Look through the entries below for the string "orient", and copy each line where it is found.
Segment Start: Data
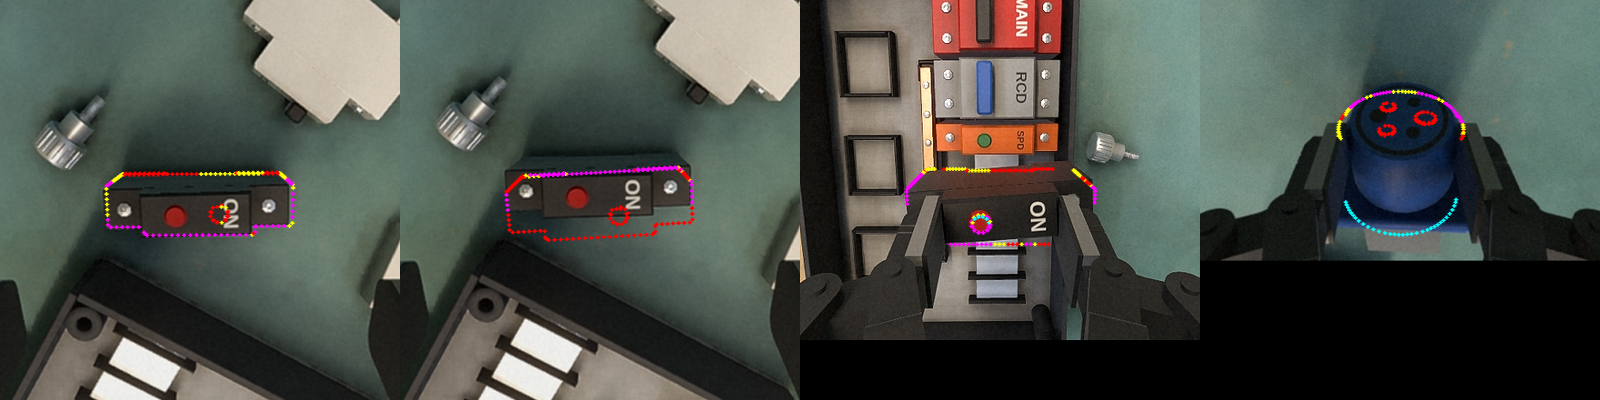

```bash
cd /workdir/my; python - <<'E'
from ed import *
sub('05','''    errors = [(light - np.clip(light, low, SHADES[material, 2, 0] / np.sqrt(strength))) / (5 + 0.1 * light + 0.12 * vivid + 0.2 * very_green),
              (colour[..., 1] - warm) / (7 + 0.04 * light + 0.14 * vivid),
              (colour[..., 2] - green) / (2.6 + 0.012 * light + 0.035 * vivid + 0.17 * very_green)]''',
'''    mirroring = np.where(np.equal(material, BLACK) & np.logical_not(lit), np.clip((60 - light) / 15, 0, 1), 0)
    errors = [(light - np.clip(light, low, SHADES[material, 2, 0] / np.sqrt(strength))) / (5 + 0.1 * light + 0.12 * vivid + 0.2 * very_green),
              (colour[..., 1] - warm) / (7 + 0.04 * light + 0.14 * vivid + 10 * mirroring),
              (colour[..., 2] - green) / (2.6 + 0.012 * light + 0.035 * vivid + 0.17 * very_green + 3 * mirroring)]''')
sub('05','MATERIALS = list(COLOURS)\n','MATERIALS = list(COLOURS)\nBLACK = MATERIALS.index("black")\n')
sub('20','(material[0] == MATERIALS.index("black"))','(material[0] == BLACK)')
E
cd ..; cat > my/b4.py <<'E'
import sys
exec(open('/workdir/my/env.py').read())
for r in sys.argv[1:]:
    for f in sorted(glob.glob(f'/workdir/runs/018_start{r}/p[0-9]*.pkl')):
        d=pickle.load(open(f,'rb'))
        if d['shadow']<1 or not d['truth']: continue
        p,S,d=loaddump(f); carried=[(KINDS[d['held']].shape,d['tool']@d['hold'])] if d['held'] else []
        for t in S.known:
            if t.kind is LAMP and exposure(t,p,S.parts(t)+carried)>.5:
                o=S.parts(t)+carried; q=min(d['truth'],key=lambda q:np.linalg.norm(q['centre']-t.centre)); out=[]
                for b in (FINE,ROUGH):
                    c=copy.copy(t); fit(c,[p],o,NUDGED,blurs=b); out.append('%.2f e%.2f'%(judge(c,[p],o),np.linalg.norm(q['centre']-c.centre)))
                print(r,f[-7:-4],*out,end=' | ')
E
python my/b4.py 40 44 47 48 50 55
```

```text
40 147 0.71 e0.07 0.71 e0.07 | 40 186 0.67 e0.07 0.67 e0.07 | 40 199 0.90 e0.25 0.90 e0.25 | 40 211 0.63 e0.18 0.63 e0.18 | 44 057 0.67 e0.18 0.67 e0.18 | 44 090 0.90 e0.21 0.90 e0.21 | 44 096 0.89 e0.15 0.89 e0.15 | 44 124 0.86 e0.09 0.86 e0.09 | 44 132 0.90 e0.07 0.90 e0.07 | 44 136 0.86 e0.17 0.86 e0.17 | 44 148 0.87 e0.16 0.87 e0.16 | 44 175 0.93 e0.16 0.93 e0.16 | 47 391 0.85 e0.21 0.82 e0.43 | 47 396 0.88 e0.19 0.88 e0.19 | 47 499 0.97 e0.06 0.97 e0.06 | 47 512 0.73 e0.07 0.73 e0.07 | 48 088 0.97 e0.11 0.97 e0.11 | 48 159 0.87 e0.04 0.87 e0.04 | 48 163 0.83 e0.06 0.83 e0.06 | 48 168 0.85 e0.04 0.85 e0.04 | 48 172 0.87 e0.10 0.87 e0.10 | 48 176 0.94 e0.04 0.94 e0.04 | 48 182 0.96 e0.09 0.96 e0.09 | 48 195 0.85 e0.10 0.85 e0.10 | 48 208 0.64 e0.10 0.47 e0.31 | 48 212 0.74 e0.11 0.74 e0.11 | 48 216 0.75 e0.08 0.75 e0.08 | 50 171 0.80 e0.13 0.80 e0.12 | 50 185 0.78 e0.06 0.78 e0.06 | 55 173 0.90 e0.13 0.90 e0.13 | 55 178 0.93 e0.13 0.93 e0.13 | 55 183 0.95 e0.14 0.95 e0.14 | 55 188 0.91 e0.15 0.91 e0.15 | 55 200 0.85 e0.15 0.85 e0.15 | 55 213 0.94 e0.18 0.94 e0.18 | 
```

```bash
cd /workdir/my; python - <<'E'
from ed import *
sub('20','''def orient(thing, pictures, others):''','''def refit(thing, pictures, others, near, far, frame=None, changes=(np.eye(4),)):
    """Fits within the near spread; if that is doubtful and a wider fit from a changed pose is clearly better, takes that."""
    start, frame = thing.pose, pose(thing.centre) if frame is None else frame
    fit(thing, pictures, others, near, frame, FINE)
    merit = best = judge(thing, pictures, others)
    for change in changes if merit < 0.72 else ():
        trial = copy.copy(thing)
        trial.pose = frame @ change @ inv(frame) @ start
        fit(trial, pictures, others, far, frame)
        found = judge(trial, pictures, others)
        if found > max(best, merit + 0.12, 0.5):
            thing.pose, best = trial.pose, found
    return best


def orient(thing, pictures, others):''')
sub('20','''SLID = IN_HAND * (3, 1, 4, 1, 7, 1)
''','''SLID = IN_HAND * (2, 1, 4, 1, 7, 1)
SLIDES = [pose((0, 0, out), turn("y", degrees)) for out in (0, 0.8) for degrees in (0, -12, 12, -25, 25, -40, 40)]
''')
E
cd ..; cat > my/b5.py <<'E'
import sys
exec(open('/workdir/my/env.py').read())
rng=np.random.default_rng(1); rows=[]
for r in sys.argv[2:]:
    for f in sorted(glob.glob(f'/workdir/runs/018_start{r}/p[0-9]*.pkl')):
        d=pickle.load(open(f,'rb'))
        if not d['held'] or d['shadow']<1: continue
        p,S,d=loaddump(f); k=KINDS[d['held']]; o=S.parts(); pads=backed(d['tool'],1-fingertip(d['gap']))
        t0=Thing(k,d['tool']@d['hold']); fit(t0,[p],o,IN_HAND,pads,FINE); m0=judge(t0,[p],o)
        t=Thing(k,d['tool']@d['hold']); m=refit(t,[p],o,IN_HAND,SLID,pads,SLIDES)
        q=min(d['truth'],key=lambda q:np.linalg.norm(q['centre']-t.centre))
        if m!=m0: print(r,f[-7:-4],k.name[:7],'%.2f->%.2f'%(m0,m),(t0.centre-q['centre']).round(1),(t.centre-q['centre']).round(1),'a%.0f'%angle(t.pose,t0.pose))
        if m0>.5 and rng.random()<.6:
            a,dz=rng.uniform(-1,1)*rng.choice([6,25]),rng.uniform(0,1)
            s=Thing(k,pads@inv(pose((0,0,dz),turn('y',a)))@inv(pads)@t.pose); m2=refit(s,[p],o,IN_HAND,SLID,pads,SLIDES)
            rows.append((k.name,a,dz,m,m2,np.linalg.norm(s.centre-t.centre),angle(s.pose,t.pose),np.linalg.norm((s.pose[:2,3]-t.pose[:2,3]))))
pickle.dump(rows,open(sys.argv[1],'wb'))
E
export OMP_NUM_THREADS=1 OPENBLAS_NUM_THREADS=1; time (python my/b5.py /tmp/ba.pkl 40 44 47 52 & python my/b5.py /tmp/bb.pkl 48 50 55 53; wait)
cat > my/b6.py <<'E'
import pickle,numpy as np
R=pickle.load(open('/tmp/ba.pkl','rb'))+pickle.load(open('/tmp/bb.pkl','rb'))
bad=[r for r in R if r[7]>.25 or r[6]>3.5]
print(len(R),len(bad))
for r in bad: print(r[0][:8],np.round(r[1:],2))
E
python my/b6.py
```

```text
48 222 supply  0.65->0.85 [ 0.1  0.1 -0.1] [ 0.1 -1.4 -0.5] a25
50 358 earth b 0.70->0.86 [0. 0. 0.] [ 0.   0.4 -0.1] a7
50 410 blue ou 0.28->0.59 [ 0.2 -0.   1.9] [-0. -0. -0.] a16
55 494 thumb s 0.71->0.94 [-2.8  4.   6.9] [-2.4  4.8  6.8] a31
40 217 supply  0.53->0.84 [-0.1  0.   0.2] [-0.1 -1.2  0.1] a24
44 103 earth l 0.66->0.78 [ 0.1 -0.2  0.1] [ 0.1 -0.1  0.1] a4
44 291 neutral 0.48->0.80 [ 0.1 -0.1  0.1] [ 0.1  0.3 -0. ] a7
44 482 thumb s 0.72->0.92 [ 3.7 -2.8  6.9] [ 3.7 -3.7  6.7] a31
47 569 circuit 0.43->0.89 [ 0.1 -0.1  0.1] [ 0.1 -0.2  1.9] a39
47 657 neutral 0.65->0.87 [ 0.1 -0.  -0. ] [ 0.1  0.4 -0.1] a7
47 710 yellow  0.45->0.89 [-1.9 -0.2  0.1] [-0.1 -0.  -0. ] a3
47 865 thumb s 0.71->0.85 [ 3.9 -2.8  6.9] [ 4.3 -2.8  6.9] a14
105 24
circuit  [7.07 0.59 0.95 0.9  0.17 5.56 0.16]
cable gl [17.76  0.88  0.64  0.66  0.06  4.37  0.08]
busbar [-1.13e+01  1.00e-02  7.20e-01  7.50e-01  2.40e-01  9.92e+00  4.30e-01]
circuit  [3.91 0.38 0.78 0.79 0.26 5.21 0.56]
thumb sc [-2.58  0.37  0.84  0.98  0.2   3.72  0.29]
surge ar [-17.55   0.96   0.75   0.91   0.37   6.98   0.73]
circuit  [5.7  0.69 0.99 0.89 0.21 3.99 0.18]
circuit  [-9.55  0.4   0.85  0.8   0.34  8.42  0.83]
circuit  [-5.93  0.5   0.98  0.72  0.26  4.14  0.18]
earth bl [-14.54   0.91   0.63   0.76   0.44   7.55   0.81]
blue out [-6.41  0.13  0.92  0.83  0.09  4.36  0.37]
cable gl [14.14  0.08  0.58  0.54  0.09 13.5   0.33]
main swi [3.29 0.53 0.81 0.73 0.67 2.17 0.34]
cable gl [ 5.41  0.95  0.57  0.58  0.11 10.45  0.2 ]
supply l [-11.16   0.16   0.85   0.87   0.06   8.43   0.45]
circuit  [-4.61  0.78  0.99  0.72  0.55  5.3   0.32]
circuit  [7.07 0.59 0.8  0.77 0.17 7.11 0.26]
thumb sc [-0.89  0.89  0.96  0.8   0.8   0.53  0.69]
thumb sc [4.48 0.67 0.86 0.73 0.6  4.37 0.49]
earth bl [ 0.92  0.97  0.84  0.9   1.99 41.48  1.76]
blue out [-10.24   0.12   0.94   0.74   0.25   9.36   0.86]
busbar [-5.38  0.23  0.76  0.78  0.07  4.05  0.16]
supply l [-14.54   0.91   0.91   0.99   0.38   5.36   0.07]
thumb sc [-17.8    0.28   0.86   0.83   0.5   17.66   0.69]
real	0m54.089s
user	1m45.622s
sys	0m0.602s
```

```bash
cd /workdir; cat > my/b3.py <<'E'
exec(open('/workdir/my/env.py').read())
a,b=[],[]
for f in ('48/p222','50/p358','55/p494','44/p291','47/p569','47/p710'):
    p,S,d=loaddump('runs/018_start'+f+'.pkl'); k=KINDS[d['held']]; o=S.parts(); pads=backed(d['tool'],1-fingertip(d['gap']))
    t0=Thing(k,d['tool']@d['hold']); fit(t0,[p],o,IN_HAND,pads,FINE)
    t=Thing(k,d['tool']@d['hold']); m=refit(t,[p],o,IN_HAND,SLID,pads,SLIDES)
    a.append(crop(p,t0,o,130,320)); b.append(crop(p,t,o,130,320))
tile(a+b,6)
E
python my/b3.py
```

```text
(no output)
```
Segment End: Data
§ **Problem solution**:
sub('20','''def orient(thing, pictures, others):''','''def refit(thing, pictures, others, near, far, frame=None, changes=(np.eye(4),)):
def orient(thing, pictures, others):''')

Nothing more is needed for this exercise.